The findings from the vertical flow analysis offer a strategic insight: the inherent aerodynamic coupling can be used advantageously. By designing a control law that allows the hovering VTOL drone to weathervane slightly into the wind (prioritizing belly alignment), the disturbance moments can be significantly reduced, conserving control energy and improving stability margins. This is a direct application of aerodynamic data to control system synthesis.
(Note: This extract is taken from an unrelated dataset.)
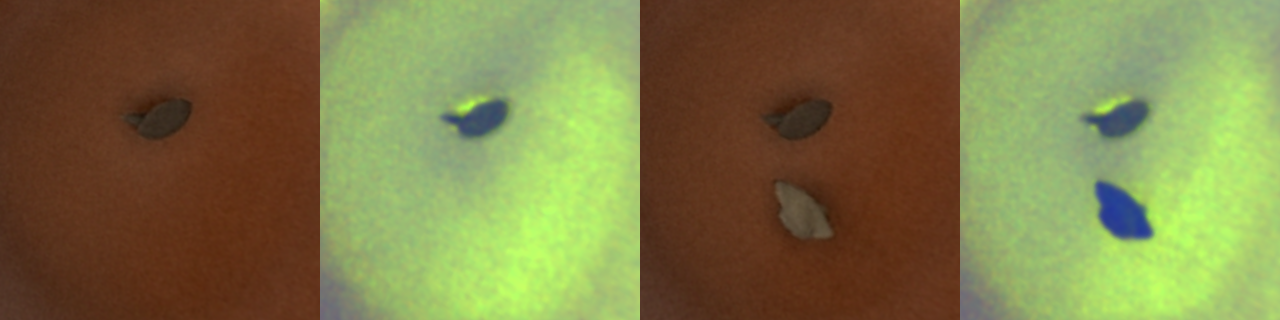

Furthermore, the detailed coefficient tables and curves serve as a foundational dataset for higher-fidelity flight dynamics modeling and simulation. The nonlinear functions $$C_L(\alpha), C_D(\alpha), C_m(\alpha)$$, and their lateral-directional counterparts can be implemented in a six-degree-of-freedom simulation to test and refine autopilot algorithms for transition, wind rejection, and failure recovery before actual flight tests.
Conclusion
This study successfully demonstrates the application of Computational Fluid Dynamics as an effective methodology for the extensive aerodynamic characterization of a tail-sitter VTOL drone. By simulating flows from forward, lateral, and vertical directions across large angular ranges, a complete picture of the vehicle’s static aerodynamic properties has been developed. The results confirm the feasibility of the initial design for efficient cruise flight while unequivocally revealing the challenges associated with stability and control, particularly in high-angle-of-attack and crosswind conditions. The derived aerodynamic coefficients, with their pronounced nonlinearities, provide the essential data required for the next critical phase: the design and simulation of a robust, nonlinear flight control system capable of managing the unique and demanding flight profile of this agile VTOL drone from vertical take-off through high-speed cruise and back to vertical landing, even in the presence of significant atmospheric disturbances.